ARTICLES WRITTEN BY RAYMOND FARAND



My Last Respects
Eulogy for the Waltham Sub.

This time the feeling was different. Tempered resignation and sadness had replaced the hurt that I had felt seven years earlier when the tracks had been ripped up through my home town of Campbell's Bay, Quebec, located at mileage 55.6 of CP Rail's Waltham Subdivision.

I recall standing on a small bluff in the centre of town in the spring of 1985, gazing down on the cinder scar (ballast was unheard of on the west end of the Waltham Sub.) that had been a line of railway only months earlier, and having to deal with a feeling of personal loss. "Why?" you ask. It was only a nondescript branchline, deemed non-essential to the local economy at the time of its abandonment, more often than not maligned by those who had to maintain it, much less ride over it in diminutive S-3's and S-ll's, not to mention the "wretched" little 400-series steamers that had worked it before the diesels. Surely other local abandonments that had preceded the Waltham, such as CN's L'Orignal Subdivision from Hawkesbury to Ottawa, or even the loss of the NYC from Cornwall to Ottawa, had to be considered more significant from an historical perspective. The difference this time was that now my railroad was disappearing.

I grew up with the "Waltham" at the centre of my world from a time very early in childhood. Many years were spent watching my Dad, then agent at the "Bay", either working the wire (telegraph) or manhandling crates and boxes in the station's express room, and nearby freight shed. In large measure it shaped my enduring interest in the railway transportation industry and nurtured the respect I hold for those individuals who choose to make a career in this profession. One does indeed become "married to the company" when one hires on as a railway employee and this can sometimes rub off on the children too. For me, the abandonment of the line west of Wyman at mileage 34 was another one of life's milepost experiences.
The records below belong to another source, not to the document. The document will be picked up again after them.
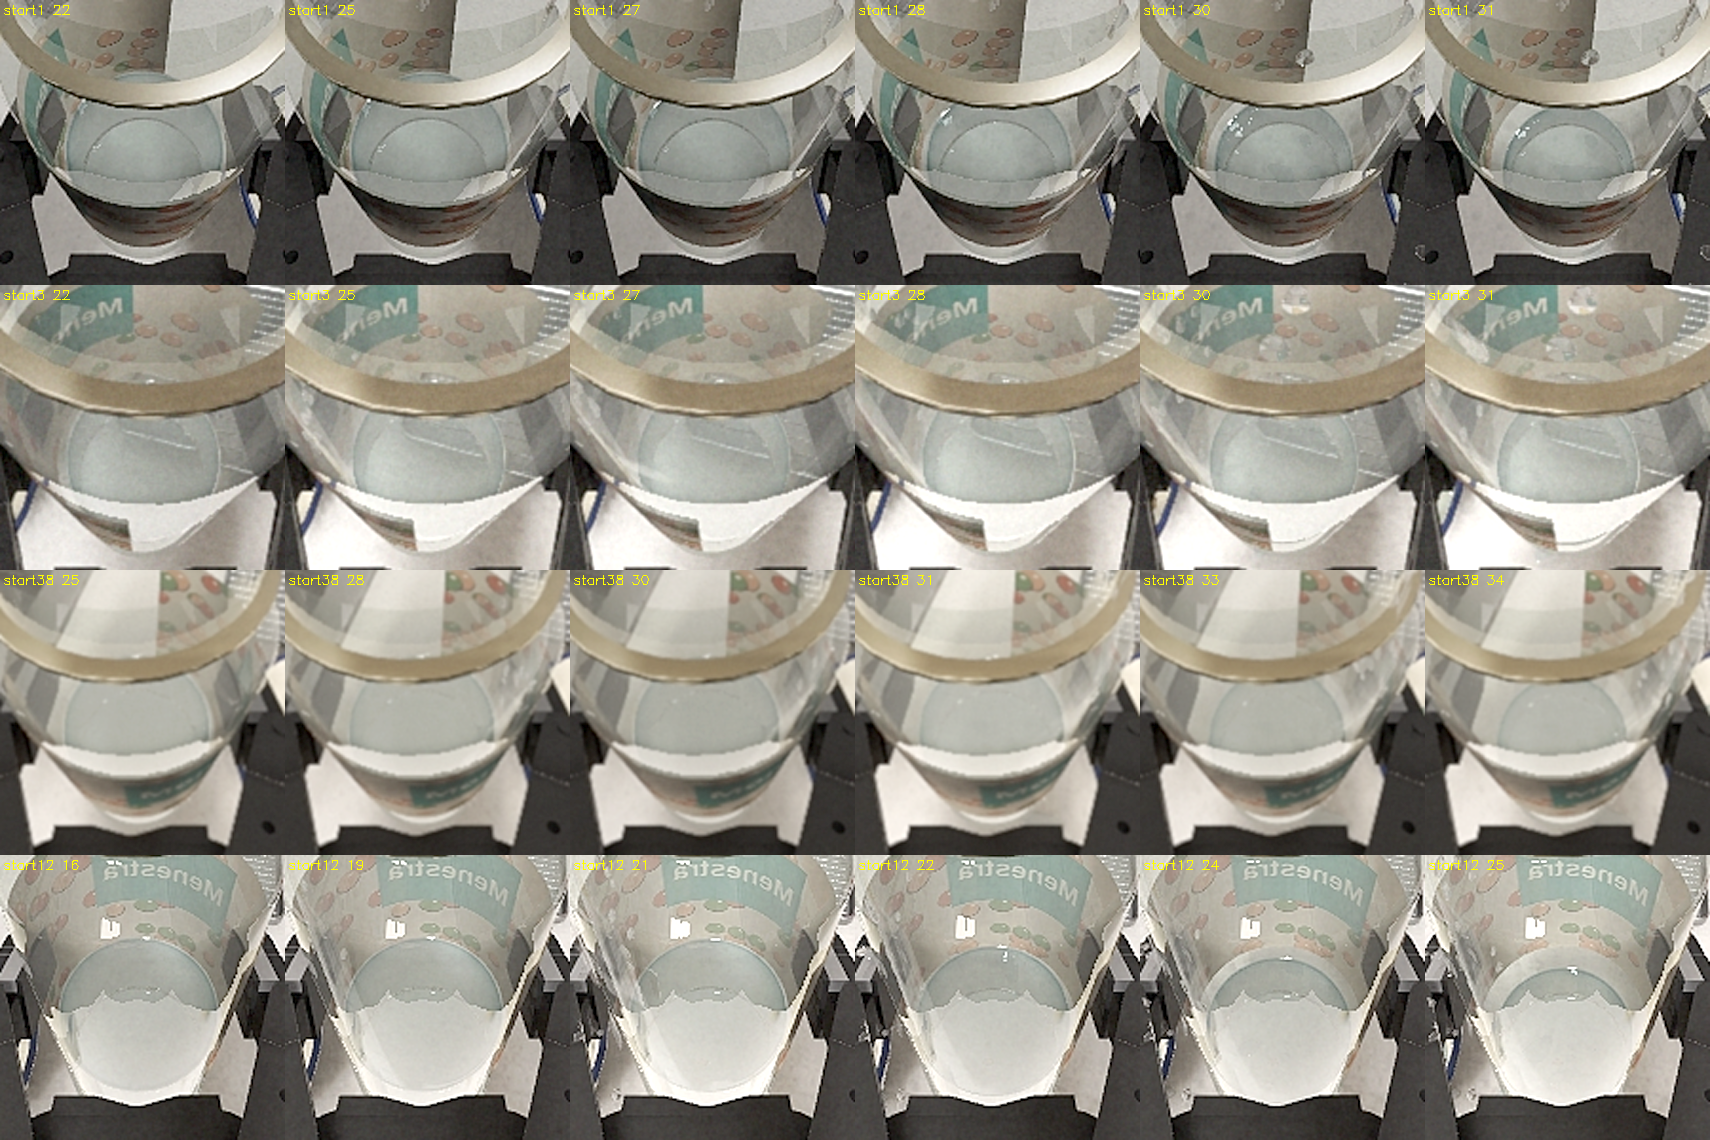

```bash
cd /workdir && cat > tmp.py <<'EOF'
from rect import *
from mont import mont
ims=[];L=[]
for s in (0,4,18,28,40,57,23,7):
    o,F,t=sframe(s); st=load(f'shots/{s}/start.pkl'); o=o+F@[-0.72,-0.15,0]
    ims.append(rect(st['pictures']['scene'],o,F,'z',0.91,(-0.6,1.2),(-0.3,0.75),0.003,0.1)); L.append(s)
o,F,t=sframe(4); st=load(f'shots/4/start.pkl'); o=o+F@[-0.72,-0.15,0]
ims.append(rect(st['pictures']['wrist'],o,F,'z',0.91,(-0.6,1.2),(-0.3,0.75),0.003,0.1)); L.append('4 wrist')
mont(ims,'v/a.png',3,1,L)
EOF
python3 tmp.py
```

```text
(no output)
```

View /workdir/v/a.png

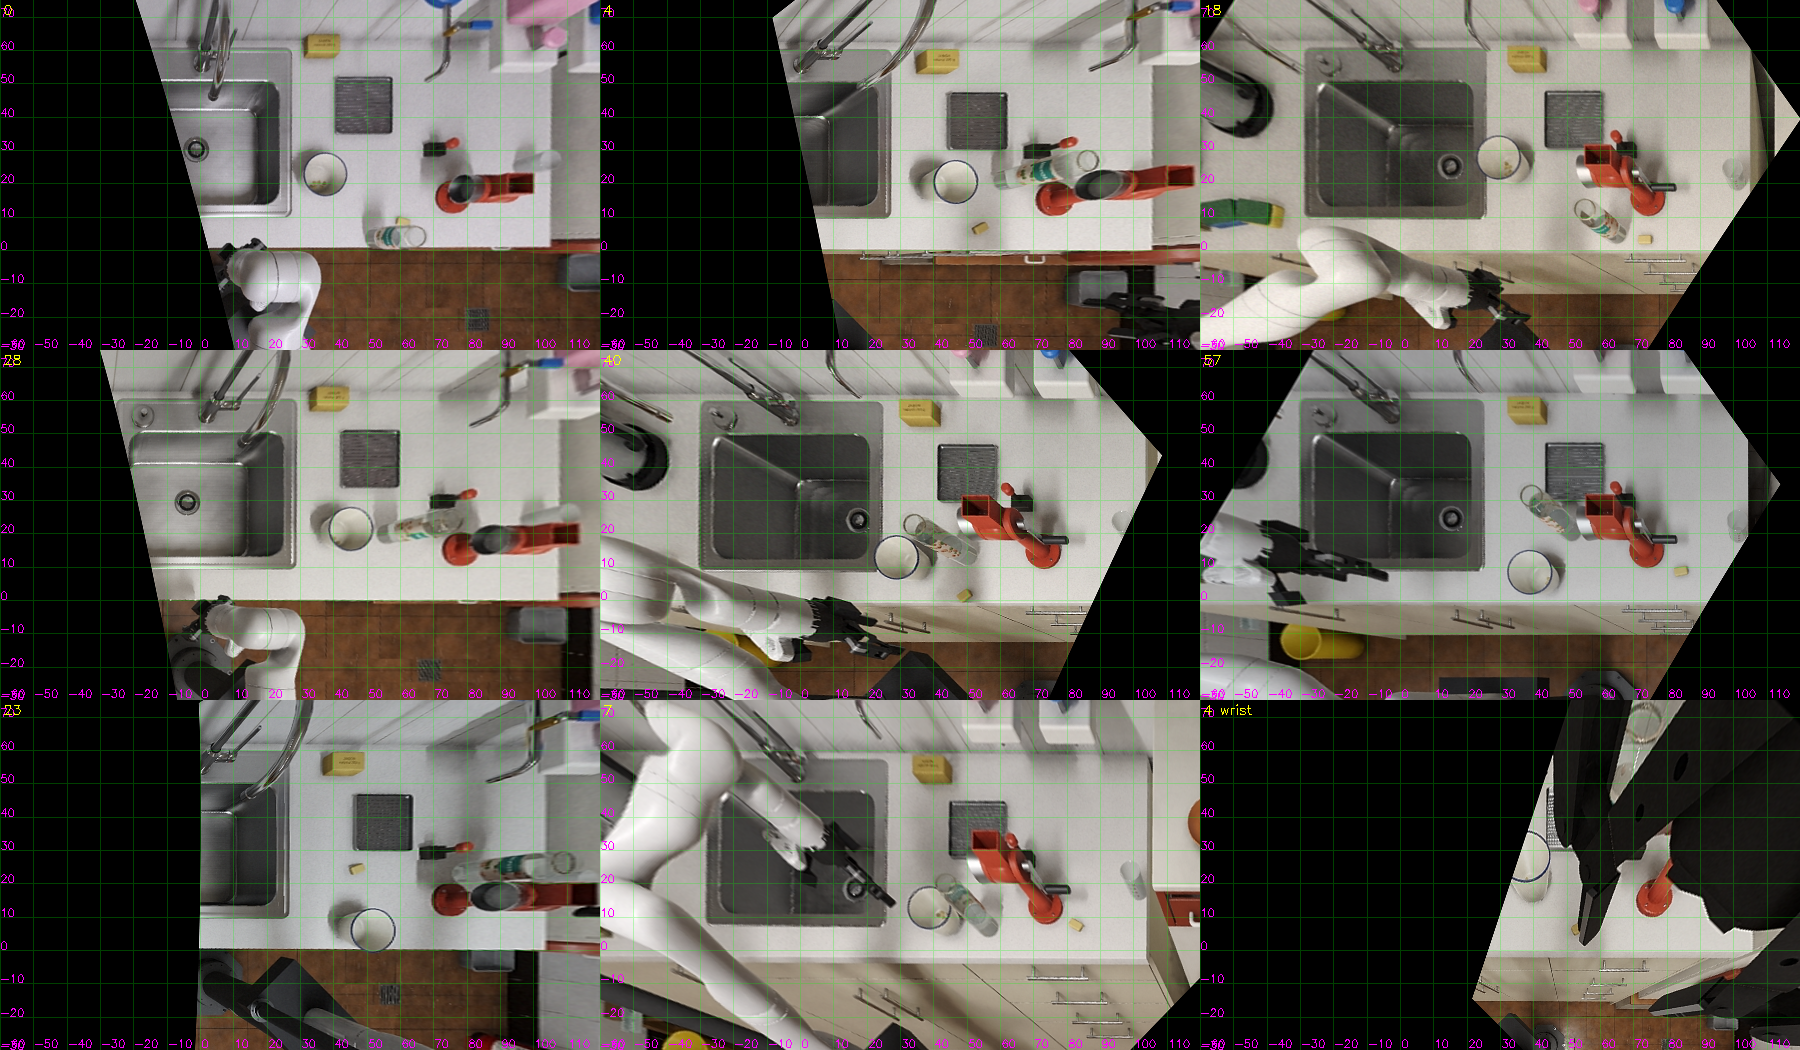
Now seven years later, I find myself standing over a short dismantled section of track at mileage 2.8 of the same pike, just west of Ottawa/Alymer Champlain Bridge. The missing lengths of rail have effectively terminated operation on the remaining portions of the line that has seen only seasonal O.C.S. (On Company Service) movements of rock, used as ballast, from the now inactive Hilton Mines near Bristol, Quebec. The truncated line's fate was sealed in part by the rocks' inability to withstand the rigours of heavy tonnage, a requirement of today's modern mainlines. This fact had been known to the company for years, but it was probably the lack of a suitable cost-effective alternative that kept the line open since the demise of the iron-ore mine back in 1975. That all changed with CP Rail's purchase of the D&H Railroad, which provided it with access to a suitable quarry near Whitehall, New York. Now the Waltham Subdivision became expendable.

I guess that it's time to take one last tour of the line before its inevitable dismantlement. If history and politics repeat themselves, the waiting period won't be long. It doesn't fit into the master plan that an effective lobby be mounted which would see the line retained to provide commuters with rail transit in the 21st century or, worse yet, that the line provide direct rail access to a badly needed regional land fill site, perhaps located at the old Hilton Mine. No, the tracks must be torn up for the good of all. Never mind the fact that large transport trucks must travel over sections of Highway 148 near and through the ghost town of Breckenridge that have seemingly been forgotten by time not to mention the politicians in far off Ville de Quebec. The only thing that's different in the area from the days back in the late '50s, when I travelled with my parents to Ottawa, is the fact that the road is now paved, or seemingly so, depending on the time of year.

 Lost economic opportunities for the railway .... who am I to second guess modern transportation logic? It works now, but what about the future? Unfortunately, our options are being dismantled away.

So, here's a tip of the cap to the old Waltham Subdivision, may it R.I.P. as a born again snowmobile trail, or something! All will agree that it provided needed jobs for local railway employees and, for the "buffs", it was interesting to railfan. I guess that I will be making fewer trips "up the Pontiac".

P.S. The National Transportation Agency ruled in late-Februarj that the Waltham Subdivision could be abandoned from mileage 1.0 to end of track effective the last week of March 1991.

Bytown Railway Society,  Branchline, May 1991, page 9.